My managers often get frustrated with the government entities for whom we operate facilities.  They frequently try to escalate trivial issues.  I then attempt to explain to them that they only have a limited number of "points" they can spend in trying to get action in conflicts, and that spending these points on trivial problems is both a waste of time and counter-productive to solving larger problems that crop up later where we really do need to go to the mattresses.  I frequently ask them "Is this the hill you want to die on?"  I feel like this is a concept that no one ever taught Donald Trump.  He seems willing to die on any hill that happens to wander into his path.  Maybe that is why his core of supporters love him, I don't know.


  1. The_Big_W:

    What baffled me so much about the last election was how many (even "staunch" conservatives) were willing to live under the rule of a woman who obviously though she was above and beyond the laws of the common man and actively and openly sold political favors to the highest bidder in expectation of being able to weld political power.

    Hillary was completely totally and obviously unfit for office.

    Given a choice between someone who would clumsy execute the responsibilities of the President of the United States and a petty tryrant in waiting who had mastered the art of political corruption, and yet was a absolute disaster at execution of political policy, I figured "what the hell" and rolled the dice.

    Also the party that engineered a Judiciary capable of making law wholesale, has no business putting any more justices on the Supreme Court and very much underestimated how most Americans felt about that....

  2. billyjoerob:

    The left is our boss, we must not ask to much of massa.

  3. C078342:

    Yes, Pres DJT is unconventional. But he is honest in calling out the libs/progs for all their hypocrisy and lies. There are many more examples of antifa violence than so-callled white supremacists. These include, but are not limited to, anti-freespeech criminals on campuses nationwide. We had 8 years of an empty suit, we don't need 4 (or, God forbid) 8 years of an empty pants suit.

  4. mx:

    You rolled the dice and got a man who won't forcefully and vehemently denounce white supremacy? Do you feel satisfied with the results of your gamble?

  5. ambisinistral:

    Have you not been paying attention to the ever escalating set of leftist demands? Retreating to the next hill time and time again is what got us into this mess. Time to stand and fight.

  6. stan:

    I find it interesting that people who love Fidel Castro and other mass murdering tyrants are offended by Trump. Moral maturity is a scarce commodity. Charlottesville saw repugnant racists trying to speak and violent marxists show up with bats and ax handles to smash their heads in. The racists were doing something legal, within their constitutional rights, and we all have a strong interest in protecting that interest -- especially as they are particularly nasty and repugnant. The radical left-wingers (part of a group which advocates violence against capitalists and a marxist revolution) were there to commit violent crimes. Between the two, the Antifa Leftists were more to blame. First, because they were there for the express purpose of committing violent crimes. Second, because their ideology is even more repugnant and harmful than the racists'. The historical toll in deaths, tortured and repressed for communists completely dwarfs that of the KKK or anyone else.

  7. stan:

    Warren's point seems far better suited to the Democrats. Trump is responding to battles being waged by lunatics in the midst of delusion. I can't believe the stupid crap they are trying to push.

  8. gwvanderleun:

    Two words: Get. Informed.

  9. The_Big_W:

    I was thinking of two other words, but, nicely said!! ;-)

  10. marque2:

    Trump is being viciously attacked. We responds the attacks get worse becaise the press, Dems and GOPe attack. When he doesn't respond the same three attack him for not responding. When he tries something like being stern with Kim. NK and China he is ridiculed for being an ignorant buffoon - when it works they claim it had nothing to do with him and after weeks of hysteria are told it is no big deal.
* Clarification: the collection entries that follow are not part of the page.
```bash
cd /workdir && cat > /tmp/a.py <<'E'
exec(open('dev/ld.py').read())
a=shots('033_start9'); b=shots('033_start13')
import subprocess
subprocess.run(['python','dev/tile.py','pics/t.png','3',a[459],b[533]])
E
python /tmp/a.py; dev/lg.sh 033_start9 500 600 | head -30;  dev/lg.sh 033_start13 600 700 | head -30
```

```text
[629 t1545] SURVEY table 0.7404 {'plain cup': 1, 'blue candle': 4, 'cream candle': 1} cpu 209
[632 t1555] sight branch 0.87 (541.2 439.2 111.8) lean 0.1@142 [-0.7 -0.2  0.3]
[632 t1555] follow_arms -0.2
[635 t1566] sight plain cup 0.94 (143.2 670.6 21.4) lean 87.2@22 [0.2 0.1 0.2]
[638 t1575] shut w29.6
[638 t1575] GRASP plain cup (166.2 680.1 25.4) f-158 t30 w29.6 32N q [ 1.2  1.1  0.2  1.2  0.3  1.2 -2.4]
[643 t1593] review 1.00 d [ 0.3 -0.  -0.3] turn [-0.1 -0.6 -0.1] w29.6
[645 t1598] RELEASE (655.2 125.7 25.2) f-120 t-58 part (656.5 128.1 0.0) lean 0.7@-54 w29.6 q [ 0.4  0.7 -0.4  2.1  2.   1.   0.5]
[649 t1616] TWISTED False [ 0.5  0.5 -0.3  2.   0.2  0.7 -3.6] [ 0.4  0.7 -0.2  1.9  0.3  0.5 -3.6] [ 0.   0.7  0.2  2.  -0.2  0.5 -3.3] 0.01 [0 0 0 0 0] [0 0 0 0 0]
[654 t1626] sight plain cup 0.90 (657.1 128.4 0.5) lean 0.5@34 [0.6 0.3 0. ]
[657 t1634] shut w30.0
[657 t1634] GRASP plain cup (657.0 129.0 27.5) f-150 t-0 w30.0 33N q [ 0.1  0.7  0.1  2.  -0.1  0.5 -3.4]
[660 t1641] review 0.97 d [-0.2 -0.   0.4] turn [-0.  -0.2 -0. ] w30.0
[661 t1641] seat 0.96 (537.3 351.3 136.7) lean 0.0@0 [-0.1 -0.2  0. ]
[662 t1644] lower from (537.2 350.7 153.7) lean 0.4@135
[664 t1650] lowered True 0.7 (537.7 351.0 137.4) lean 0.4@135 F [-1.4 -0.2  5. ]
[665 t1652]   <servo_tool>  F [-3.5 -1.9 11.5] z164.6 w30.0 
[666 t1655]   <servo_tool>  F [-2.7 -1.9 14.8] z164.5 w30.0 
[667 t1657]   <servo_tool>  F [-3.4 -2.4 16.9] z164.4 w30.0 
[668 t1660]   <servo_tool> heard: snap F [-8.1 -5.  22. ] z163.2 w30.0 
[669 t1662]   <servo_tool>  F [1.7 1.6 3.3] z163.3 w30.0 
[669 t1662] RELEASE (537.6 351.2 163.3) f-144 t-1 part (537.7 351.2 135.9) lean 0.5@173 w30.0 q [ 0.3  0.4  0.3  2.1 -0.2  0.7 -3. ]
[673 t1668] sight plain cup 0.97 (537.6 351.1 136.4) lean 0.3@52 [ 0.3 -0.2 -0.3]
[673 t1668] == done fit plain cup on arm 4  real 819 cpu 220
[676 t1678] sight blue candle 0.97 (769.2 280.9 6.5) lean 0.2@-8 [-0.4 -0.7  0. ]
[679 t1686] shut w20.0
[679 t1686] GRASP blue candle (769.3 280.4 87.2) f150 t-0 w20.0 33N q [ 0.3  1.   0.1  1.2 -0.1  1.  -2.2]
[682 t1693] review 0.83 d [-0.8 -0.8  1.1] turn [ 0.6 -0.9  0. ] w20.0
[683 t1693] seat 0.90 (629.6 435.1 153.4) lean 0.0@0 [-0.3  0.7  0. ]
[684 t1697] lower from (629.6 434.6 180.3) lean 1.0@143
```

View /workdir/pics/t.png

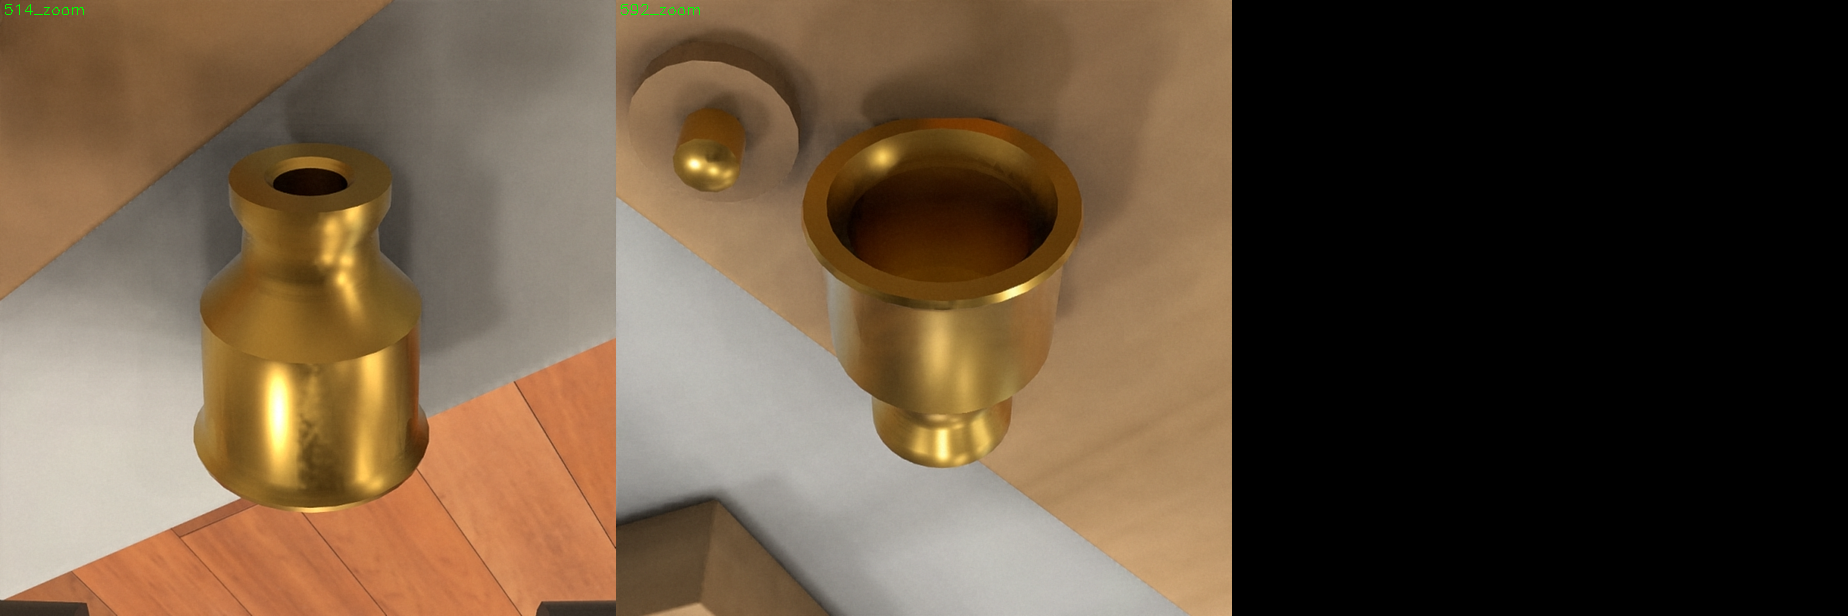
    The guy can't win for trying - I don't that has anything to do with a limited number of points. You never Trumpets just want him to sit back and take it and get ruined anyway, like Bush Sr, Bush Jr, Romney, McCain (when he was actually running for pres) and to some extent even Reagan. Why is it Democrats are suppose to be able to say and what they want, but Republican Presidents have to keep a stern posture and let themselves be ripped apart without defense?

  11. mx:

    He could categorically and completely denounce white supremacists and go an entire 48 hours without describing some white supremacists marching with torches as "very fine people" or causing David Duke to praise him. That would be a win. Bonus points if he could speak about an occasion where a woman died without promoting one of his businesses. For virtually any other politician in this country, it would be an easy, automatic win to do that absolute minimum.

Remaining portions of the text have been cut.